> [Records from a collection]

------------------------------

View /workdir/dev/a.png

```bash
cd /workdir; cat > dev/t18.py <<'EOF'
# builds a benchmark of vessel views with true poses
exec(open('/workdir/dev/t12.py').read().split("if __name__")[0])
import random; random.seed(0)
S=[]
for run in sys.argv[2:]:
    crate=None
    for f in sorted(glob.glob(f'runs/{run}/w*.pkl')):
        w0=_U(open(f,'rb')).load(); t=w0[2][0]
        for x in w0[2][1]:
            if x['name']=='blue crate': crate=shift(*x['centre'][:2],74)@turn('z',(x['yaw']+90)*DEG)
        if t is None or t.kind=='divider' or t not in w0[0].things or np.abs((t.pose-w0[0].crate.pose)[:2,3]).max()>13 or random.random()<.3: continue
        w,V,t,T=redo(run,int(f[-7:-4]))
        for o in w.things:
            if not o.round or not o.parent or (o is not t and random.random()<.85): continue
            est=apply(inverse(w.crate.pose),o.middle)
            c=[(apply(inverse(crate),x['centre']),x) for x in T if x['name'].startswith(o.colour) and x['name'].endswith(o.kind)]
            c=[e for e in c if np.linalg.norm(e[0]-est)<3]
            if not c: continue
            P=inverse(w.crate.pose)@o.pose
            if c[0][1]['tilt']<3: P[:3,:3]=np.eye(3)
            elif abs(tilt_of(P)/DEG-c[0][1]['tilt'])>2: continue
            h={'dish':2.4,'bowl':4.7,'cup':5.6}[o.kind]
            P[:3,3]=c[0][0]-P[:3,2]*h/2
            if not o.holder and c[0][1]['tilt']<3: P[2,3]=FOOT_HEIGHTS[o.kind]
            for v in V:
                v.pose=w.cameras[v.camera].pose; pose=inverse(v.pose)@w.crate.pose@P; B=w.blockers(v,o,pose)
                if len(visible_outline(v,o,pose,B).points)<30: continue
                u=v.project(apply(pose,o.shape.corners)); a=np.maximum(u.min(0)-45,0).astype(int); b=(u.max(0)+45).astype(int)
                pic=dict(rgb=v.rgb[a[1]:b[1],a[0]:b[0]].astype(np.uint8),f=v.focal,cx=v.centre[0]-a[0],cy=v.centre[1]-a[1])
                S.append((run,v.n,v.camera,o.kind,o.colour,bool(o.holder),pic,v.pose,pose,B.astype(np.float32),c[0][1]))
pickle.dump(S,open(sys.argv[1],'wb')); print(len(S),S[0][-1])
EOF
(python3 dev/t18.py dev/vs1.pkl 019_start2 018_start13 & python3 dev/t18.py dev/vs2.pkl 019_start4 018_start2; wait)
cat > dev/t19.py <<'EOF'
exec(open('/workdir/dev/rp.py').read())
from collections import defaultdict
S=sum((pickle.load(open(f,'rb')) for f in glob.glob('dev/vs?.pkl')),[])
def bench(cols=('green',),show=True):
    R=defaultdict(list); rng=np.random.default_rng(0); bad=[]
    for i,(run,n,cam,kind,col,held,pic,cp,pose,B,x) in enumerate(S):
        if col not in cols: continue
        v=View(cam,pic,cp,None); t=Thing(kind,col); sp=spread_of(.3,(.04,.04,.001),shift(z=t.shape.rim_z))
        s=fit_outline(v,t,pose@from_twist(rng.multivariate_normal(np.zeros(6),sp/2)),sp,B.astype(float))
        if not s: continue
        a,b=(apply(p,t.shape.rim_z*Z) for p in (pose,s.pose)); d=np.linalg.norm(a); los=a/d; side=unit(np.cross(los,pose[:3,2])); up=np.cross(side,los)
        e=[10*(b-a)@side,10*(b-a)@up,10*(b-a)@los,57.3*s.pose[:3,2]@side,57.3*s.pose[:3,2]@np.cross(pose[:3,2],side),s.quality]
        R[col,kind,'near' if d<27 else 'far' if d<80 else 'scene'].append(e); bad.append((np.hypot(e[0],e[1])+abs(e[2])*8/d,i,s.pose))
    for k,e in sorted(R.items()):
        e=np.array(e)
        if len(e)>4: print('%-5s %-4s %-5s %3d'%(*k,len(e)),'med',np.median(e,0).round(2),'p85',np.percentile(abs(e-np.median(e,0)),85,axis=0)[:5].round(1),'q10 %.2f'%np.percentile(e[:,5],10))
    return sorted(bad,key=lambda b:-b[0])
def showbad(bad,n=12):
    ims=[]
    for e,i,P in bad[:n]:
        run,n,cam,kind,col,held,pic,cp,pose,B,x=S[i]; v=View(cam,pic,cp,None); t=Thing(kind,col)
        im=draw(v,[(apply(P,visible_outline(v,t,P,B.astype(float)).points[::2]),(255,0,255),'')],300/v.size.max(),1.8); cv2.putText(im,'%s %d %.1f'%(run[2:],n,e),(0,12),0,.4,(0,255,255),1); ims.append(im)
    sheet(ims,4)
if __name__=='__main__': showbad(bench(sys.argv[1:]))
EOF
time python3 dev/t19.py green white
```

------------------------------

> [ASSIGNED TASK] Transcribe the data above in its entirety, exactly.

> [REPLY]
View /workdir/dev/a.png

```bash
cd /workdir; cat > dev/t18.py <<'EOF'
# builds a benchmark of vessel views with true poses
exec(open('/workdir/dev/t12.py').read().split("if __name__")[0])
import random; random.seed(0)
S=[]
for run in sys.argv[2:]:
    crate=None
    for f in sorted(glob.glob(f'runs/{run}/w*.pkl')):
        w0=_U(open(f,'rb')).load(); t=w0[2][0]
        for x in w0[2][1]:
            if x['name']=='blue crate': crate=shift(*x['centre'][:2],74)@turn('z',(x['yaw']+90)*DEG)
        if t is None or t.kind=='divider' or t not in w0[0].things or np.abs((t.pose-w0[0].crate.pose)[:2,3]).max()>13 or random.random()<.3: continue
        w,V,t,T=redo(run,int(f[-7:-4]))
        for o in w.things:
            if not o.round or not o.parent or (o is not t and random.random()<.85): continue
            est=apply(inverse(w.crate.pose),o.middle)
            c=[(apply(inverse(crate),x['centre']),x) for x in T if x['name'].startswith(o.colour) and x['name'].endswith(o.kind)]
            c=[e for e in c if np.linalg.norm(e[0]-est)<3]
            if not c: continue
            P=inverse(w.crate.pose)@o.pose
            if c[0][1]['tilt']<3: P[:3,:3]=np.eye(3)
            elif abs(tilt_of(P)/DEG-c[0][1]['tilt'])>2: continue
            h={'dish':2.4,'bowl':4.7,'cup':5.6}[o.kind]
            P[:3,3]=c[0][0]-P[:3,2]*h/2
            if not o.holder and c[0][1]['tilt']<3: P[2,3]=FOOT_HEIGHTS[o.kind]
            for v in V:
                v.pose=w.cameras[v.camera].pose; pose=inverse(v.pose)@w.crate.pose@P; B=w.blockers(v,o,pose)
                if len(visible_outline(v,o,pose,B).points)<30: continue
                u=v.project(apply(pose,o.shape.corners)); a=np.maximum(u.min(0)-45,0).astype(int); b=(u.max(0)+45).astype(int)
                pic=dict(rgb=v.rgb[a[1]:b[1],a[0]:b[0]].astype(np.uint8),f=v.focal,cx=v.centre[0]-a[0],cy=v.centre[1]-a[1])
                S.append((run,v.n,v.camera,o.kind,o.colour,bool(o.holder),pic,v.pose,pose,B.astype(np.float32),c[0][1]))
pickle.dump(S,open(sys.argv[1],'wb')); print(len(S),S[0][-1])
EOF
(python3 dev/t18.py dev/vs1.pkl 019_start2 018_start13 & python3 dev/t18.py dev/vs2.pkl 019_start4 018_start2; wait)
cat > dev/t19.py <<'EOF'
exec(open('/workdir/dev/rp.py').read())
from collections import defaultdict
S=sum((pickle.load(open(f,'rb')) for f in glob.glob('dev/vs?.pkl')),[])
def bench(cols=('green',),show=True):
    R=defaultdict(list); rng=np.random.default_rng(0); bad=[]
    for i,(run,n,cam,kind,col,held,pic,cp,pose,B,x) in enumerate(S):
        if col not in cols: continue
        v=View(cam,pic,cp,None); t=Thing(kind,col); sp=spread_of(.3,(.04,.04,.001),shift(z=t.shape.rim_z))
        s=fit_outline(v,t,pose@from_twist(rng.multivariate_normal(np.zeros(6),sp/2)),sp,B.astype(float))
        if not s: continue
        a,b=(apply(p,t.shape.rim_z*Z) for p in (pose,s.pose)); d=np.linalg.norm(a); los=a/d; side=unit(np.cross(los,pose[:3,2])); up=np.cross(side,los)
        e=[10*(b-a)@side,10*(b-a)@up,10*(b-a)@los,57.3*s.pose[:3,2]@side,57.3*s.pose[:3,2]@np.cross(pose[:3,2],side),s.quality]
        R[col,kind,'near' if d<27 else 'far' if d<80 else 'scene'].append(e); bad.append((np.hypot(e[0],e[1])+abs(e[2])*8/d,i,s.pose))
    for k,e in sorted(R.items()):
        e=np.array(e)
        if len(e)>4: print('%-5s %-4s %-5s %3d'%(*k,len(e)),'med',np.median(e,0).round(2),'p85',np.percentile(abs(e-np.median(e,0)),85,axis=0)[:5].round(1),'q10 %.2f'%np.percentile(e[:,5],10))
    return sorted(bad,key=lambda b:-b[0])
def showbad(bad,n=12):
    ims=[]
    for e,i,P in bad[:n]:
        run,n,cam,kind,col,held,pic,cp,pose,B,x=S[i]; v=View(cam,pic,cp,None); t=Thing(kind,col)
        im=draw(v,[(apply(P,visible_outline(v,t,P,B.astype(float)).points[::2]),(255,0,255),'')],300/v.size.max(),1.8); cv2.putText(im,'%s %d %.1f'%(run[2:],n,e),(0,12),0,.4,(0,255,255),1); ims.append(im)
    sheet(ims,4)
if __name__=='__main__': showbad(bench(sys.argv[1:]))
EOF
time python3 dev/t19.py green white
```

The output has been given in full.